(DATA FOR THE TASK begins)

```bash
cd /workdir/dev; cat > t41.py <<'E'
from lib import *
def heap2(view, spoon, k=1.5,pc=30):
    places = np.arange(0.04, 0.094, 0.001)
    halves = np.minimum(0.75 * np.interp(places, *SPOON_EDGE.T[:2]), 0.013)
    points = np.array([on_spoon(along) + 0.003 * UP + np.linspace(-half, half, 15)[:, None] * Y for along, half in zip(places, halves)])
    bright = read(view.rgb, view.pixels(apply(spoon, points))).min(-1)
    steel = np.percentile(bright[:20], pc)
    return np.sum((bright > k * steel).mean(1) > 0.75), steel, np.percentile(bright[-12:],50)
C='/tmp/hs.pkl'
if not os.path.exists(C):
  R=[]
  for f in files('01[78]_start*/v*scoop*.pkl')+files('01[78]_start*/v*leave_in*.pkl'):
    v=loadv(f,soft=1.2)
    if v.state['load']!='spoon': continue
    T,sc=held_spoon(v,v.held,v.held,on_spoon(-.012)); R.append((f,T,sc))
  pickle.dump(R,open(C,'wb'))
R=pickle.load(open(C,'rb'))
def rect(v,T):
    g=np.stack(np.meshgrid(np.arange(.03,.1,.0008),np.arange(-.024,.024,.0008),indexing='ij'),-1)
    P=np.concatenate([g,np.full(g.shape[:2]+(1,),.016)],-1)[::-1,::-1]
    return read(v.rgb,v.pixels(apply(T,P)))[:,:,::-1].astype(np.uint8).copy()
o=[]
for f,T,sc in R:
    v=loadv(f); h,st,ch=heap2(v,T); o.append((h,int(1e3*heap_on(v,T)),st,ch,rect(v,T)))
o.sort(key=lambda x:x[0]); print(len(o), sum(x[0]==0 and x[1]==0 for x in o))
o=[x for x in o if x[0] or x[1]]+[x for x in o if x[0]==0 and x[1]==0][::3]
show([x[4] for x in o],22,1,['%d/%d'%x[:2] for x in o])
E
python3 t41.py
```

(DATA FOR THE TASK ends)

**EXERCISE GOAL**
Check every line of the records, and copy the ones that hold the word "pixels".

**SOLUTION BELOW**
    bright = read(view.rgb, view.pixels(apply(spoon, points))).min(-1)
    return read(v.rgb,v.pixels(apply(T,P)))[:,:,::-1].astype(np.uint8).copy()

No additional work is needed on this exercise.